A simple explanation of the EU and this referendum

Roland Smith
Mar 7, 2016 · 17 min read

I don’t know about you, but whenever the subject of the EU referendum comes up in polite conversation, people say they genuinely don’t know enough about the whole issue to make a decision.

Of course they may just be being polite and may be ducking a difficult conversation but members of my family have also asked me about it, including my teenage daughter. I explained it to her in the very simple way below and my unpolitical wife who happened to be listening in said she learned more from that father-daughter chat than anything on the television.

So here’s my slightly “Janet and John” effort at describing what the EU is and why it matters. For those already knowledgeable about the EU, this will be necessarily simple and it will keep out some detail just to maintain the narrative.

Let’s start this by going to an imaginary place…..

Imagine there are four islands in an ocean somewhere. They are not cartoon-like islands with a single palm tree in the middle and a man looking out to sea.
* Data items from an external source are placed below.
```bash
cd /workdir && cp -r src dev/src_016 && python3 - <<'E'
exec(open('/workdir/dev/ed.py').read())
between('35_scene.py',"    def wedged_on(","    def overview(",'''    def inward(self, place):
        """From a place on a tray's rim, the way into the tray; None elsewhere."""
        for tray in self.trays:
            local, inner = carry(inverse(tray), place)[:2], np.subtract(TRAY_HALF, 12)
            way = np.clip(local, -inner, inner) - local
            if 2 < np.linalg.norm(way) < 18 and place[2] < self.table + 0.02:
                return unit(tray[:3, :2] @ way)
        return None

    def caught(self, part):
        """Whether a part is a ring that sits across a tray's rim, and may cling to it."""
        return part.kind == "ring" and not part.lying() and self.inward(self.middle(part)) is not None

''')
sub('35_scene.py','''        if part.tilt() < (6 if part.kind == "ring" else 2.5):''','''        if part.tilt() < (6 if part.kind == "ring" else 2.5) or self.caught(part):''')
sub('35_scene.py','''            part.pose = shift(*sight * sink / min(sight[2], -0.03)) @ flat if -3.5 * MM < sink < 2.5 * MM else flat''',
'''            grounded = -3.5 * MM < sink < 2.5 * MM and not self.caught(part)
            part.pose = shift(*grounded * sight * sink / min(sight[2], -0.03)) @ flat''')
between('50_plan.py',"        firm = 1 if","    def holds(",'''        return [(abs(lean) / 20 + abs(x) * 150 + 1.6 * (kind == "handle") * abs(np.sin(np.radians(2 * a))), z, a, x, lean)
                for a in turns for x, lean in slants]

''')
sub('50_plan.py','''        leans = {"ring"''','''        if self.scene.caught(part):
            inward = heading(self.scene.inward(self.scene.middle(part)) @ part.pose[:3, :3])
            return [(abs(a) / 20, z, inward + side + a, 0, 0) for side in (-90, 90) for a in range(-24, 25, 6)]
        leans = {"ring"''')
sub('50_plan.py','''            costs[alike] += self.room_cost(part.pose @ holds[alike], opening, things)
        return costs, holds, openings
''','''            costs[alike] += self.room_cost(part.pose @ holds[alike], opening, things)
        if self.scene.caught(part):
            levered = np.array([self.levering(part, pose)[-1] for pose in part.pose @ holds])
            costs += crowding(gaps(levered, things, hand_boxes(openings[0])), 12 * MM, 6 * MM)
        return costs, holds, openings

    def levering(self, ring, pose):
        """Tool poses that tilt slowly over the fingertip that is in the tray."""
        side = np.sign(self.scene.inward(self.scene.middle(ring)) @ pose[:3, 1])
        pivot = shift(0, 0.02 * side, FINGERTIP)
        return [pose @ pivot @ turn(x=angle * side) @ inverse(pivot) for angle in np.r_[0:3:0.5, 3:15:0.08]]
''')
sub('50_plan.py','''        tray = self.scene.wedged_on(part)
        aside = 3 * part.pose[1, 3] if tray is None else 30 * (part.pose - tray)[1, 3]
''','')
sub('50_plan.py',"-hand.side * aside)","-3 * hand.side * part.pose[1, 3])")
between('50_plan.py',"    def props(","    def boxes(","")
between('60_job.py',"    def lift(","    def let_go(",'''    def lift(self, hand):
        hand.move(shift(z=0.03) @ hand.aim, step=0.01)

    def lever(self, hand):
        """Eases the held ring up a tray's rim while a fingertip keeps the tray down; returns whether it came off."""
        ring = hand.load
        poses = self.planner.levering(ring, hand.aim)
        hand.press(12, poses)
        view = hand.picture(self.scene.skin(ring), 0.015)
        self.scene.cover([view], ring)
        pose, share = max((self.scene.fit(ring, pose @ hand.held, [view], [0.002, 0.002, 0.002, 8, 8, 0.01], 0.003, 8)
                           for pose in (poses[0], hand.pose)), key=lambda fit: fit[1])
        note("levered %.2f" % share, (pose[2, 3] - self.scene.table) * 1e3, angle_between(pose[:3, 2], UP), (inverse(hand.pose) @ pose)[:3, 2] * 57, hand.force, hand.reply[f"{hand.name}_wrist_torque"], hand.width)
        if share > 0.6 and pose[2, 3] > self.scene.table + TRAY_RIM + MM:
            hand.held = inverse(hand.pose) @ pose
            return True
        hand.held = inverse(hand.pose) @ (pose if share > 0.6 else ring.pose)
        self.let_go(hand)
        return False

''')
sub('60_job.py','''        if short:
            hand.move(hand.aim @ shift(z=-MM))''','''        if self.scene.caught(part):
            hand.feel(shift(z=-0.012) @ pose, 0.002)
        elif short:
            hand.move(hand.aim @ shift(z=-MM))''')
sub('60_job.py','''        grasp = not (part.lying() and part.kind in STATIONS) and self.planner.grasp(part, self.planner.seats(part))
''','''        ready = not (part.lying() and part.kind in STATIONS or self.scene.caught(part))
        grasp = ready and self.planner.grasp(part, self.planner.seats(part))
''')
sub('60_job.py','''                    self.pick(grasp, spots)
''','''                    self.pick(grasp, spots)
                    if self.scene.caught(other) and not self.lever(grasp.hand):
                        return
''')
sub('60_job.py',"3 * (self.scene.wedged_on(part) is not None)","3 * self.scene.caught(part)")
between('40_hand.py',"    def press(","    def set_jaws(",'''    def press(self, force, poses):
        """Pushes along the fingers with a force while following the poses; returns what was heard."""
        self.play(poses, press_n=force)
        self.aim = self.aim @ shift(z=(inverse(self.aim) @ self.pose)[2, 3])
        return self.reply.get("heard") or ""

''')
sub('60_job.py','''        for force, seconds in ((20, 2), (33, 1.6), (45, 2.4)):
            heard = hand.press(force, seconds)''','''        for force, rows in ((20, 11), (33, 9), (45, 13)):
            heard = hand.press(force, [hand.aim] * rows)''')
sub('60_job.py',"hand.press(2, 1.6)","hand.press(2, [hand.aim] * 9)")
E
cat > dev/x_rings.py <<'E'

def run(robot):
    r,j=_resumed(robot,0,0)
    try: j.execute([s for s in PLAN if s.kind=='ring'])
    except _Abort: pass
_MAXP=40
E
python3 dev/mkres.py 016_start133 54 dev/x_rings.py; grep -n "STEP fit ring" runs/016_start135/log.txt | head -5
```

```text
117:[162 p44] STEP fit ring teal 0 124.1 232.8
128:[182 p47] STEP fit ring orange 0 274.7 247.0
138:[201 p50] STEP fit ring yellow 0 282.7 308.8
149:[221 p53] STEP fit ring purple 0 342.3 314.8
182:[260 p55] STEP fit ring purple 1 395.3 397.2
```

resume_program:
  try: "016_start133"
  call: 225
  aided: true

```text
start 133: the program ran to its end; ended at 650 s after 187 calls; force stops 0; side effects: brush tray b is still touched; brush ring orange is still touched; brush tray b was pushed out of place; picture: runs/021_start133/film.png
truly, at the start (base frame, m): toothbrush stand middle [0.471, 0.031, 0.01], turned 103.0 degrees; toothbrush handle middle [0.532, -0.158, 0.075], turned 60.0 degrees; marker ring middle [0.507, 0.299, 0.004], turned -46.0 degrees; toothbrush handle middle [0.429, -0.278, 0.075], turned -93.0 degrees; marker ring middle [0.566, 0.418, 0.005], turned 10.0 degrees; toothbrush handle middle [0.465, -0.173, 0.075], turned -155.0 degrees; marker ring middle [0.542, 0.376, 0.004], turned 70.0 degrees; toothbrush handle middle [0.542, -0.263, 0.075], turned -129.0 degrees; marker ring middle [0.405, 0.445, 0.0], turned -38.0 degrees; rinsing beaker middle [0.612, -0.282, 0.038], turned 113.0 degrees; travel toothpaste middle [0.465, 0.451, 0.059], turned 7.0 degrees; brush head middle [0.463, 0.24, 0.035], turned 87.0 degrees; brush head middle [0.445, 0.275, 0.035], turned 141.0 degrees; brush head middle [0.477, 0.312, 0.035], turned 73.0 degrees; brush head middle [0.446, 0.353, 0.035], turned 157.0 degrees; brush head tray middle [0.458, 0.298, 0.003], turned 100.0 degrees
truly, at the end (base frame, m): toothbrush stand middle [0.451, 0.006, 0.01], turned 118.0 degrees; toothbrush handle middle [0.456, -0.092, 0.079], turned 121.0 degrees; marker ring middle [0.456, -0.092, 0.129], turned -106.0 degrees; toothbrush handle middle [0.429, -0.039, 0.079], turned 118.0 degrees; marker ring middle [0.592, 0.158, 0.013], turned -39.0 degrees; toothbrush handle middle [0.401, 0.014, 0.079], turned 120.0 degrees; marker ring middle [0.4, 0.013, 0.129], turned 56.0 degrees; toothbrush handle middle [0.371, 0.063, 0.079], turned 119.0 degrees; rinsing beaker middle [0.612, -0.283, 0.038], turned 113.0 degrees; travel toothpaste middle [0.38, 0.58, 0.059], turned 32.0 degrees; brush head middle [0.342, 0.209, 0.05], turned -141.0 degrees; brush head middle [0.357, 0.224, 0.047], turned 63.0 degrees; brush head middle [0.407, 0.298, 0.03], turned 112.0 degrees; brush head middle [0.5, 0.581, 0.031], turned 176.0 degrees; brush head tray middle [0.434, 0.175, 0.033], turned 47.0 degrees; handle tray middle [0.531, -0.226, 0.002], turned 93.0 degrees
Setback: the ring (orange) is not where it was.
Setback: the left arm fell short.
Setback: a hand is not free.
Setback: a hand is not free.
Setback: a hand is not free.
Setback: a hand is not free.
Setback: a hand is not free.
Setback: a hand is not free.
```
No, they are big islands, like Great Britain or Ireland.

They are about 30 miles apart by sea and they have all sorts of different characteristics — one is mostly wet and mountainous, another is quite flat and fertile, another is very warm and dry. You get the picture. Let’s call them the blue island, green island, red island and yellow island.

For hundreds of years, even thousands of years, each island nation developed in their own mostly-separate ways — different languages, customs and culture emerged in each. And because they were different and the populations were not very educated, each island was suspicious of outsiders from other islands who didn’t share their view of life….and of course each island thought their way was best. This occasionally blew up into a conflict between two of the islands, and eventually into one huge war among all four of them during the last century.

It is worth noting that up to the time of “The Huge War” , some of the islands had seen the emergence of democracy where the adult islanders voted on who should be their leaders.

A second parallel development up to the war was the increasing education of all islanders and the emergence of a very modern economy on each island — with modern money, cars, shops, banks, companies, radios and other technology — all the usual stuff.

It was the apparent breakdown of democracy on the yellow island after a period of great poverty (and the election of a “strong man”, Mr Adolf Yellow) that led to The Huge War. And after The Huge War, when lots of people on all four islands were killed, the leaders of the four decided it would be better if they worked together and in a way that made war impossible in future.

They therefore created a new body called the “Island Union” or “IU” for short, which set up a headquarters on the blue island. This represented the beginnings of a single “supranational” government for all four island nations because, the theory went, if all four islands were the same country with the same government then they would never go to war with each other again.

It’s true to say that the IU would not reach that end goal of a single country for a long time — indeed progress towards that goal would be built step-by-step over decades such that the economies and politics of each island nation would be steadily brought together in a process of “ever closer union”.

The IU started that process by focusing on trade in order to improve the economies of all four islands. For example, ships carrying saleable goods between the islands were no longer required to pay a tax to any island’s customs officer at the port of arrival (this arrangement was dubbed a “customs union”). Ships arriving from far away across the ocean still had to pay such taxes when they arrived. The IU would also increasingly make sure that goods across all IU islands met certain standards so that consumers wouldn’t be sold sub-standard goods, and that dodgy products from one island wouldn’t undercut decent quality goods made on another island.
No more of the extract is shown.